The following excerpts are taken from the Speech given by Chief Justice Willy Mutunga, President of the Supreme Court and Head of the Judiciary during the Admission to the Roll of Advocates on 19, June 2012 at the Supreme Court of Kenya.

“Some have spoken of the new Constitution as representing a second independence. This is when our institutions, and the people, are to come into their own. When the legislature will truly act as the representatives of the people, and the supervisors of the executive. When the executive will put the interests of the nation first, above the interests of tribe, individual and class. And when the curse of impunity will be ended and the rule of law prevails.

This will only happen if we all, including the judiciary, play our part, for the forces of resistance are strong.

By the rule of law, I do not mean the sort of mechanical jurisprudence we saw in cases like the Kapenguria trials. It was mechanical jurisprudence that led the High Court to reach an apparently technically sound decision that the election of a sitting President could not be challenged because the opponent had not achieved the pragmatically impossible task of serving the sitting President in person. It was mechanical jurisprudence that fuelled the decision of a High Court that the former section 84 of the old Constitution (on enforcement of Bill of Rights) was inoperative because the Chief Justice had not made rules on enforcement as he was obligated by the same Constitution to do.”


“It is perhaps remarkable that, although disappointment with the judiciary was at least as great among wananchi as frustration with politicians, it is also true that the Kenyan people chose to place their faith in the institution of the new judiciary in implementing the new Constitution.
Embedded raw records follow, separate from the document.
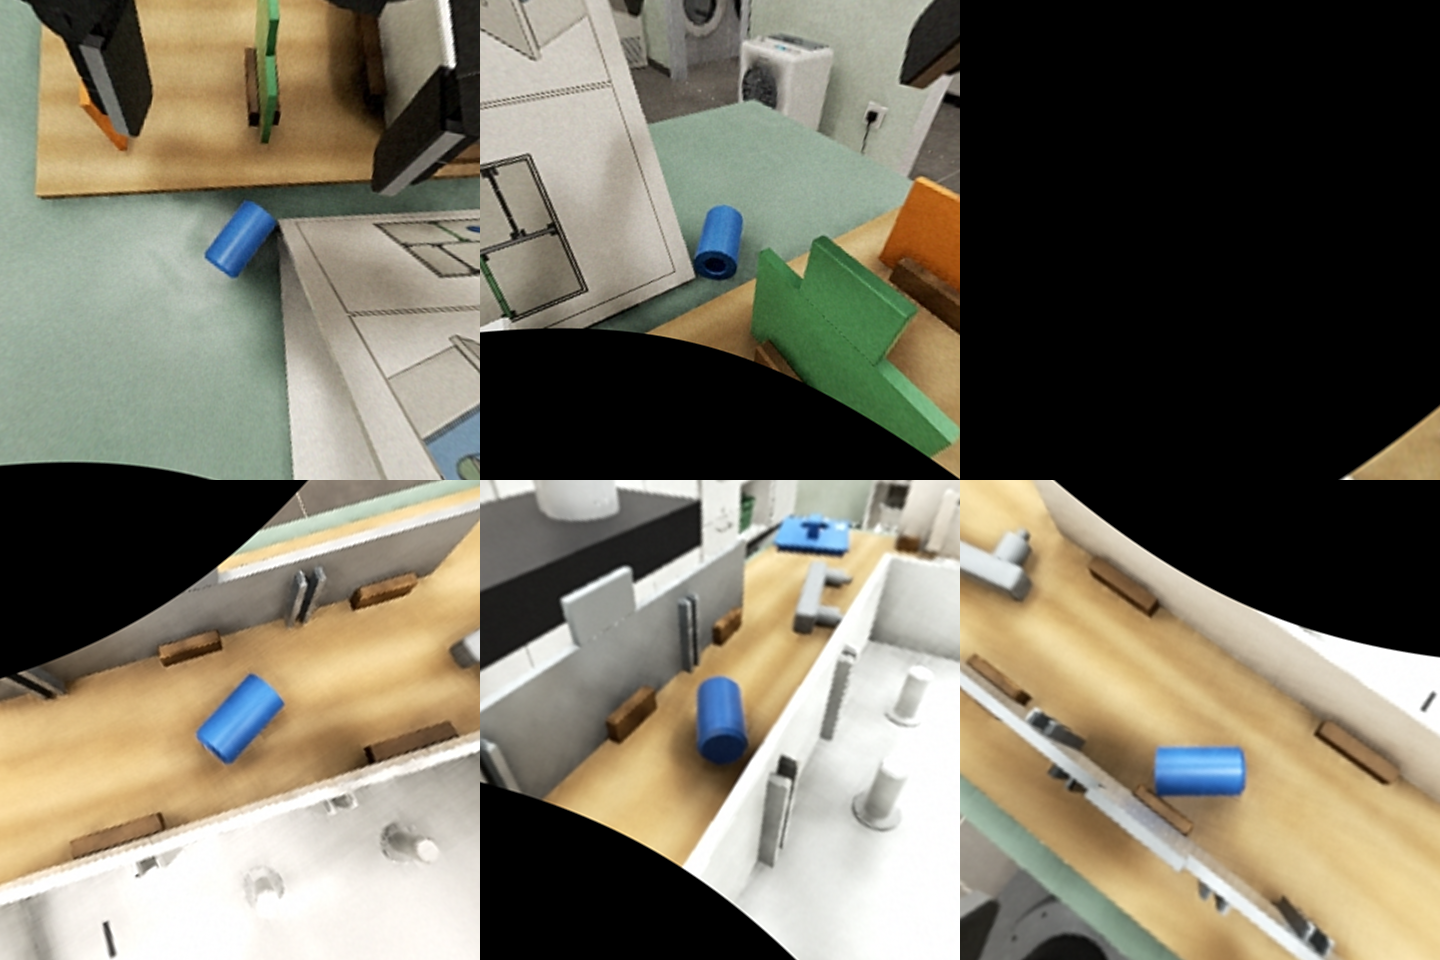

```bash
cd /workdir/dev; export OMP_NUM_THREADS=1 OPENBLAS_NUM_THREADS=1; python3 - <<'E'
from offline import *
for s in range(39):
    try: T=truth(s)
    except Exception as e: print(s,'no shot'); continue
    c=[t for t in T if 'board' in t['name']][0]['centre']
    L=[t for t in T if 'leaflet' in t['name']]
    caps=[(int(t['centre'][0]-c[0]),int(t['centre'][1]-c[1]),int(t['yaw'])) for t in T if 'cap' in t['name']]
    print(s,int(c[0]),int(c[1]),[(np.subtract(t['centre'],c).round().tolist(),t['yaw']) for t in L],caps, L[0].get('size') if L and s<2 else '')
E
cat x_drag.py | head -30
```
But what I want to emphasise here is the need to develop new, not only highly competent but also indigenous jurisprudence. I link this last adjective to the Constitution’s value of patriotism. Patriotism requires putting love of country above love of self. For lawyers and judges, it does not mean putting country above justice. I conceive that it requires us to develop the law in a way that responds to the needs of the people, and to the national interest. I call this patriotic and indigenous jurisprudence. Above all, it requires a commitment to the Constitution and to the achievement of its values and vision.”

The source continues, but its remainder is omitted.